In order to enforce this, when you compile in debug mode, glium uses the ARB_debug_output extension to detect any potential error. If an error occurs, a panic is triggered and the user is encouraged to report the issue. This may seem invasive, but it is the easiest way to find bugs in glium.
GL_KHR_no_error
Performing runtime checks to avoid OpenGL errors may seem inefficient, after all the driver already performs the exact same checks. The exact cost of using glium compared to raw OpenGL functions remains to be calculated, but I’m confident that it is low. Even if you find the cost too high, glium has an ace up its sleeve: the GL_KHR_no_error and EGL_KHR_create_context_no_error extensions.
These extensions have recently been approved and aren’t supported anywhere yet (as far as I know), but they have a big potential. They allow you to pass a flag during context creation, asking OpenGL not to check for any error and treat errors as undefined behaviors in exchange for a performance gain. Since glium avoids all OpenGL errors in the first place, you can safely use this flag and get that performance gain.
The status of glium
Glium currently has 1,968 commits, 28,686 lines of code in the src directory, 6,964 lines of code in the tests directory, and a build script of around 1.5kloc. For some comparison: hyper has around 13kloc, cargo around 15kloc, image around 12kloc, serde around 16kloc, rustc around 360kloc, and servo around 204kloc.
At compile-time, the build script generates two files of 13kloc and 20kloc, resulting in a total of around 62k lines of code in a single crate.
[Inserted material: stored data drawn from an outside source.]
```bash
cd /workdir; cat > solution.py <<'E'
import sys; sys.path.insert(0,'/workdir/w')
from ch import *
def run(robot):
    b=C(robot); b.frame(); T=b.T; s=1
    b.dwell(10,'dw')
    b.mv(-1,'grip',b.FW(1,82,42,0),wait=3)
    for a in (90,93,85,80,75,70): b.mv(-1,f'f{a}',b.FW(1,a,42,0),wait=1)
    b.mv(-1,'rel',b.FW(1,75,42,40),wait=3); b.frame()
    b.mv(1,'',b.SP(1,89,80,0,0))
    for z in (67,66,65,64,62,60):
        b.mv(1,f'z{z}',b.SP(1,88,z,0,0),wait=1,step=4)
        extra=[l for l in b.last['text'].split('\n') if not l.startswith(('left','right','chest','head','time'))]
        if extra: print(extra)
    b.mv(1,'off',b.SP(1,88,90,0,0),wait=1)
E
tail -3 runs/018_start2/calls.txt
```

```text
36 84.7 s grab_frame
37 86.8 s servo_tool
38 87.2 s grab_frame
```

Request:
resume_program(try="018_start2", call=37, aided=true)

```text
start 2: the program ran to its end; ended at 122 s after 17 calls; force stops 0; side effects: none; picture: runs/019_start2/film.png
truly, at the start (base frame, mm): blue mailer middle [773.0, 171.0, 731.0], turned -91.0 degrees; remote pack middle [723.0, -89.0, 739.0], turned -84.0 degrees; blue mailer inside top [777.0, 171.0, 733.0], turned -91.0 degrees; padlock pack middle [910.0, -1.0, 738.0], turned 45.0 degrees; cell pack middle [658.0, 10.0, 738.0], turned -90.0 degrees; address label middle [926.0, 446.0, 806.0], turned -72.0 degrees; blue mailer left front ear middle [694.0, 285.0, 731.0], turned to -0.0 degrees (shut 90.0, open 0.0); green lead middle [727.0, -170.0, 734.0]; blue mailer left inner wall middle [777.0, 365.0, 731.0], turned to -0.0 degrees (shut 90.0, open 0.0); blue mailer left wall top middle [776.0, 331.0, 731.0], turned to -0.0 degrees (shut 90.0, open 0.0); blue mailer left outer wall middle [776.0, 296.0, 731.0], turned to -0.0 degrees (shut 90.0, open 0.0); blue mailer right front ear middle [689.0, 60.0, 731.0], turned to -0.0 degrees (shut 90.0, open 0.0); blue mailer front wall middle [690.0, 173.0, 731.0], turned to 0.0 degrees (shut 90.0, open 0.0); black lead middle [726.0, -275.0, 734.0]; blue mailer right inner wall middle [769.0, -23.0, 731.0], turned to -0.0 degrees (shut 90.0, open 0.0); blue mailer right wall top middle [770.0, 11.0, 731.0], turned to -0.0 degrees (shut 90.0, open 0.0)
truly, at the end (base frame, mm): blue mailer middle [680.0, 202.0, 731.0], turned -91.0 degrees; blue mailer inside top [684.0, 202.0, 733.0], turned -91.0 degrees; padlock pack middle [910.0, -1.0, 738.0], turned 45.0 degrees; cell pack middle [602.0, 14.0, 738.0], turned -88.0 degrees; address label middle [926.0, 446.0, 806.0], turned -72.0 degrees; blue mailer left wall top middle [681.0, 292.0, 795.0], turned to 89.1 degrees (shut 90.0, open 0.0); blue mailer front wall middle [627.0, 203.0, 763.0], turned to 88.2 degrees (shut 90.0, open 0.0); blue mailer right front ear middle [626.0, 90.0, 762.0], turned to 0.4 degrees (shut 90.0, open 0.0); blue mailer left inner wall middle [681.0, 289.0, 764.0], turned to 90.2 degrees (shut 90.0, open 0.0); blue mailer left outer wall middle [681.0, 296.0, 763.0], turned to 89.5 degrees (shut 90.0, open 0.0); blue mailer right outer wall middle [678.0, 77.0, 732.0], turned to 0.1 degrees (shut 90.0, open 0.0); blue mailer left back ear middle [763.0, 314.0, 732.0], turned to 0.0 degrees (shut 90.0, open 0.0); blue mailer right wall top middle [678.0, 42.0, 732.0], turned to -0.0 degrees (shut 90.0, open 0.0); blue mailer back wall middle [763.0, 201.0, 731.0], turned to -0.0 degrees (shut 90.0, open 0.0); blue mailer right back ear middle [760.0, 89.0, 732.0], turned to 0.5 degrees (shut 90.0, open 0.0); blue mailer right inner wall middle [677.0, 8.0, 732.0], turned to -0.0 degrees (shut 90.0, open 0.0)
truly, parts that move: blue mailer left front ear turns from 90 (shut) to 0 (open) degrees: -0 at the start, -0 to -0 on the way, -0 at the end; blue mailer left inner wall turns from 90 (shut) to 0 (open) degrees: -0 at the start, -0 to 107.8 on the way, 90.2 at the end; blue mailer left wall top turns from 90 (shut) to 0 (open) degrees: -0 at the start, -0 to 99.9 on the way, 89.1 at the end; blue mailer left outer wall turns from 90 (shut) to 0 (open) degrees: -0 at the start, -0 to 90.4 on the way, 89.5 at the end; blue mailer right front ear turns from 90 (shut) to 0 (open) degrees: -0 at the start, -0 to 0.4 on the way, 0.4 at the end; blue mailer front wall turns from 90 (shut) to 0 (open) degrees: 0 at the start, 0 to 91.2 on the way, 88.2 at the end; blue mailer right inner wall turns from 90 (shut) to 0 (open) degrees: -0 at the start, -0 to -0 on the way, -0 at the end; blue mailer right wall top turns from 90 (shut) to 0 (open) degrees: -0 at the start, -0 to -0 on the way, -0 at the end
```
This is probably one of the biggest single-crate code that exists in Rust right now, and the unfortunate consequence is that glium has encountered some issues such as the compiler reaching the memory limit of travis, triggering a legitimate stack overflow, or taking one hour to compile for example. If you use glium, you should consider using the nightly versions of rustc, as the compile speed improvements make a big difference.
When it comes to OpenGL support, an issue sums up everything that remains to be implemented in terms of features.
The design of glium has been mostly figured out and shouldn’t change too much. However there are still a lot of incorrect or missing things, especially a lot of missing error detections when it comes to textures. Contributions are of course welcome!